The mitogen-activated protein kinase kinase (MKK) signaling pathways are a group of related protein kinase signaling cascades that are widely expressed in eukaryotes including fungi, plants, and animals [67,68,69,70,71]. For epistemological reasons, MKK signaling pathways have been organized into modules, each of which contains a three-tiered kinase cascade comprising a mitogen-activated protein kinase kinase kinase (MAPKKK, MEKK, or MKKK), a mitogen-activated protein kinase kinase (MAPKK, MEK, or MKK), and a mitogen-activated protein kinase (MAPK). In response to extracellular stimuli such as growth factors or cytokines, ligand:receptor binding initiates activation of MKKK that phosphorylates MKK, which in turn phosphorylates MAPK. Phosphorylated/activated MAPK then phosphorylates effector molecules that may act at the transcriptional, post-transcriptional, or post-translational levels. The most extensively studied vertebrate MAPKs to date are the extracellular signal-regulated kinases (ERK 1 and 2) that are activated by MEK1 and 2; the p38 MAPK that are activated by MKK 3 and 6; and the jun kinases (JNK) that are activated by MKK4 and 7. More recently, ERK5, a target of MEK5, has emerged as a focus of interest.
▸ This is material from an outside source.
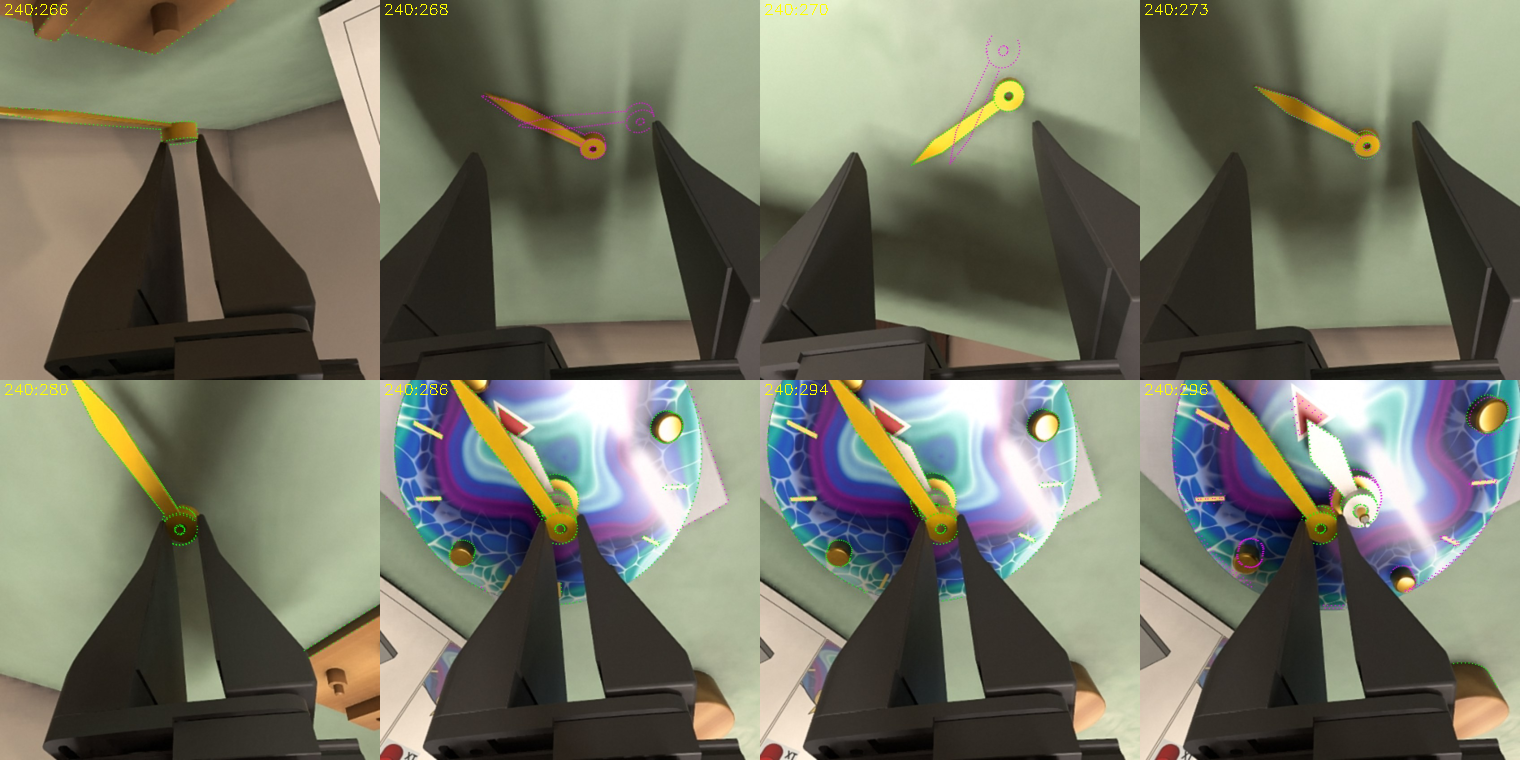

Numerous in vitro studies have linked MKK signaling to both the transcriptional and the post-translational regulation of vital cellular processes, including cell differentiation, proliferation, motility, and survival. By contrast, only a handful of studies have attempted to address the functions of these signaling pathways in vivo, and fewer yet have considered the complex biology that may arise as a consequence of cross-talk between these pathways within a cell, tissue, organ, or whole organism.